Love using pastels to give the surface an extra bling...
On the crafty front i can knit fr a short time again,hold the garden hose and even hang clothes,as long as I dont over do it I can cope well, work at end of January...
For one last time heres that wonderful birdy painting inspired by an image I found as i havent seen these birds for years,im estactic at the way i got the birds to float and the luminous colours that seem to glow, took about 6 hours i supposed with majority in two. 
Im really the short one now in Family
only one gorgeous girlfriend is with me...I love my boys they keep me on this earth and I dont know what i will do if they all move away but to combat that I have plans for 2017 I wont reveil just yet in case it doesnt happen but it will be a life changer for me at least, prompted by a specialist I had to see in Perth, he given me the tools to survive ,I hope i can make it happen.


Finally I need to come up with three to four works for a local exhibition 20cm by 20cm,hmm what to do... that will keep me focused for a while...

Monday, December 21, 2015

Hello

Yes Im still here,improving I have to say i can plait my hair now, cook biccies and generally most light things,at least two hours of execises everyday, but Im getting there
Saw Surgeon and he was happy for me to return to light duites mainly office stuff but it was vetoed so Im home til 28th January
First sub of the fourth unit left to finished shortly. then its Chrissy time,Gifts for this year I sure hope they like them




 I wish I could make it home to be with my Mum who will prob be alone again this year, I just hope she doesn't cook a dinner this time for no one to turn up, I sent her a big gift that I roused and told her not to open til the day to make it a better day for her





so many flowers to come





We ve been so lucky with fairly mild weather that we ve opened up the window and let t in lounge and kitchen so the air flows,only a few days we ve had aircon on. so wonderful not only fresh air but also the pocket
I can knit again too well ten rows on a sock nearly every night, uni is taking prececent of course and Ive been a bit slack after three months of no study, three and half units to go,cant believe it but also its going to be tough, even when i go back to work uni will be my main concern, got that big carrot dangling. My hope reinforced by an interveiw in perth.

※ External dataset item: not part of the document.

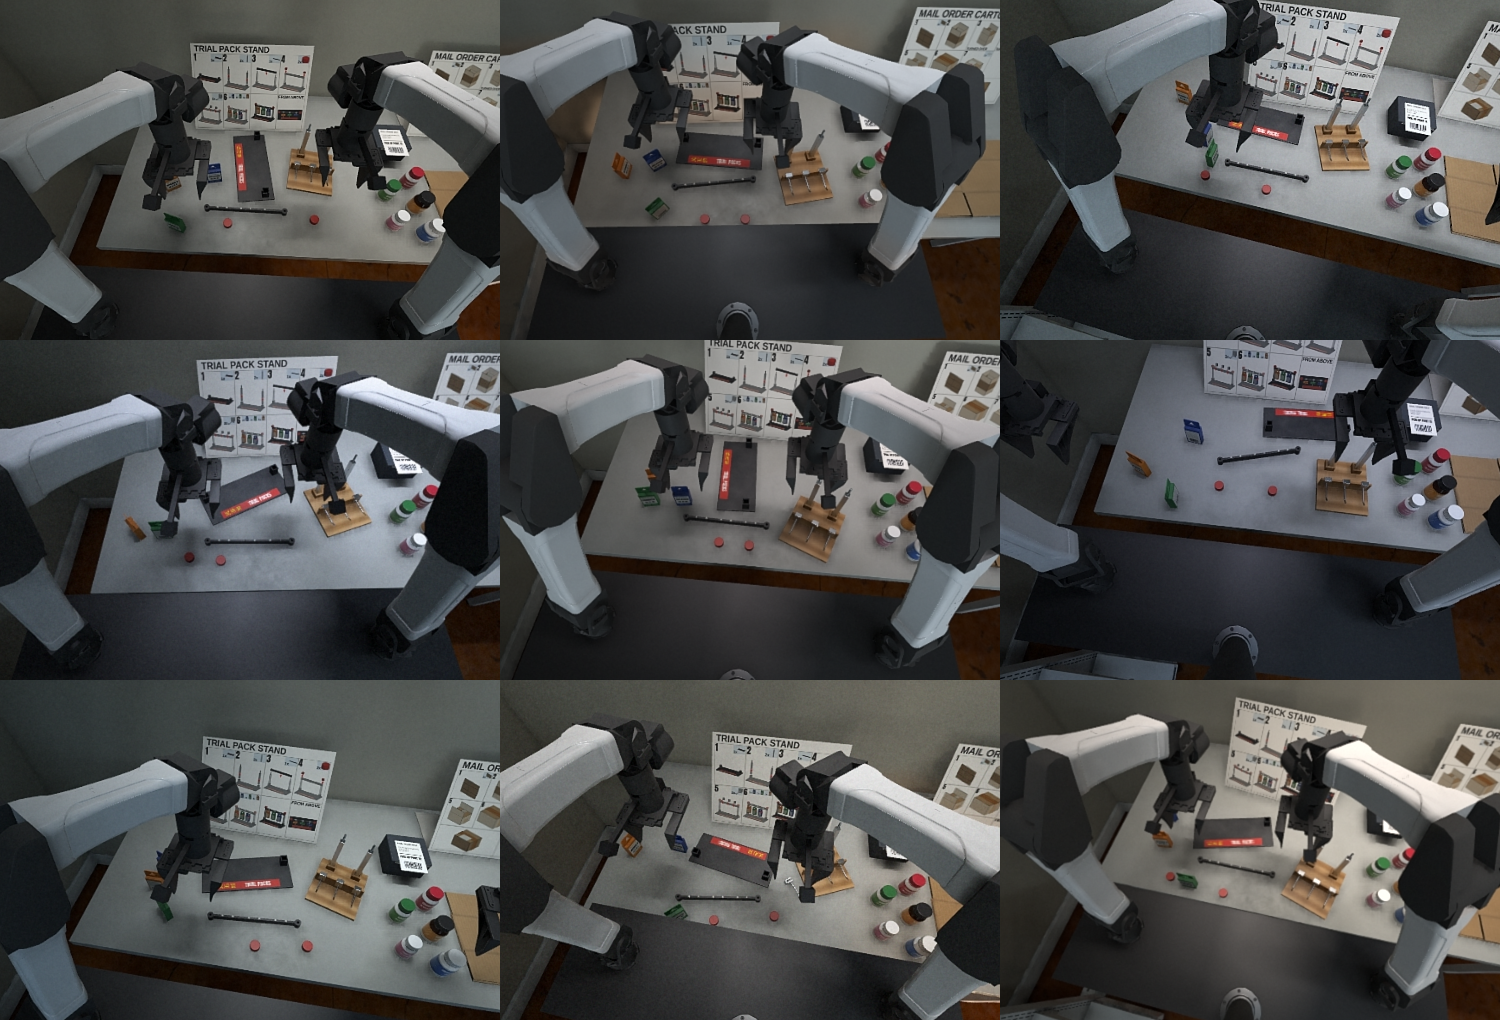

Saturday, November 07, 2015

Catch up....

Pretty  excited excited with this, first flower on the new rain lillies, ive got these different sized pots that look wonderful in this small area, ive tucked lobelias around them randomly that can be protected and access to moisture beneath thise pots and allows me to grow a few things that need extra care. Nearby dwarf sunflowers, fingers crossed they will flower as well, the teddy bears or themarons didnt survive the slugs and snails, If I can ,next year Ill plant earlier,.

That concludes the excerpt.